Algunos de los que se habían retirado se avergonzaron al verlo, frenaron su huida y se unieron a él. Furio pensó que no iba a servir de nada: estaban demasiado lejos para evitar que los enemigos pasaran por encima de Esceva como un alud. Pero el centurión mantuvo a raya a todos los que intentaban entrar por la puerta, moviendo su enorme escudo a los lados como si fuera una pluma y derribando a cuantos se le acercaban. Cuando hubieron caído cinco o seis enemigos, los demás se lo pensaron mejor, recularon y se dedicaron a hostigar a Esceva lanzándole piedras y venablos. A Furio no le extrañó. Por muchos camaradas que lo acompañasen a uno, había que tener los testículos como el toro de Creta para plantarse delante de una fuerza devastadora como Casio Esceva.

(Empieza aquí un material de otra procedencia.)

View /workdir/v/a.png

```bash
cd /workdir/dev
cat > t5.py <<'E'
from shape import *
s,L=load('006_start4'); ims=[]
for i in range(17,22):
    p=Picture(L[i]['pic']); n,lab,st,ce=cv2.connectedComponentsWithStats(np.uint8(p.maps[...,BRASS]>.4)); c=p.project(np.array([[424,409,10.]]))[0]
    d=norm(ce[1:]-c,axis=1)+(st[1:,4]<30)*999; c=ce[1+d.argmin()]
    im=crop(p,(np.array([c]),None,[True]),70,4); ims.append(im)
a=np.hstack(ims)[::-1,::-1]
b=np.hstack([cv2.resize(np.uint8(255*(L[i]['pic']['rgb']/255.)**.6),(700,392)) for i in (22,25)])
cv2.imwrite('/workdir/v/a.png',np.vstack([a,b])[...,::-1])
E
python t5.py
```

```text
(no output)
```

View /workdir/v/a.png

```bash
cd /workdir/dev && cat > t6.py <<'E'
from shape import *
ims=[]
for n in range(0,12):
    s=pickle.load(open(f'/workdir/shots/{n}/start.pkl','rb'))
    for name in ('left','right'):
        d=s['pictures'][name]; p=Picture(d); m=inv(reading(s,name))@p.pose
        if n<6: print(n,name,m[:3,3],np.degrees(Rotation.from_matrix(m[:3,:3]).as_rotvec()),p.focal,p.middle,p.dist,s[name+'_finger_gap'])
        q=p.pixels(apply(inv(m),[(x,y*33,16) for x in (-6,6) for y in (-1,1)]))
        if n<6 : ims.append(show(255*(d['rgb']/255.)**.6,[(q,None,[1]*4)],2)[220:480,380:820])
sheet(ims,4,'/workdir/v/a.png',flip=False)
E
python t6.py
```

—¡Aguanta! ¡Estamos contigo! —le animó Furio cuando llegó a su lado. El centurión lo miró con una mueca manchada de sangre y respondió:
—¿Quién te crees que eres tú para combatir junto a Esceva?
No obstante, los dos lucharon hombro con hombro y, con la ayuda de más soldados mezclados al azar de las diversas centurias, obligaron a retroceder a los pompeyanos y consiguieron cerrar de nuevo la puerta. Mientras unos cuantos hombres la trancaban, Esceva arrancó de su escudo tres flechas. También le habían clavado un pilum. Como la punta piramidal se enganchaba en la madera y resultaba difícil extraerla, el centurión partió el astil con las manos, agarró la punta y la sacó por dentro junto con la larga vara de hierro.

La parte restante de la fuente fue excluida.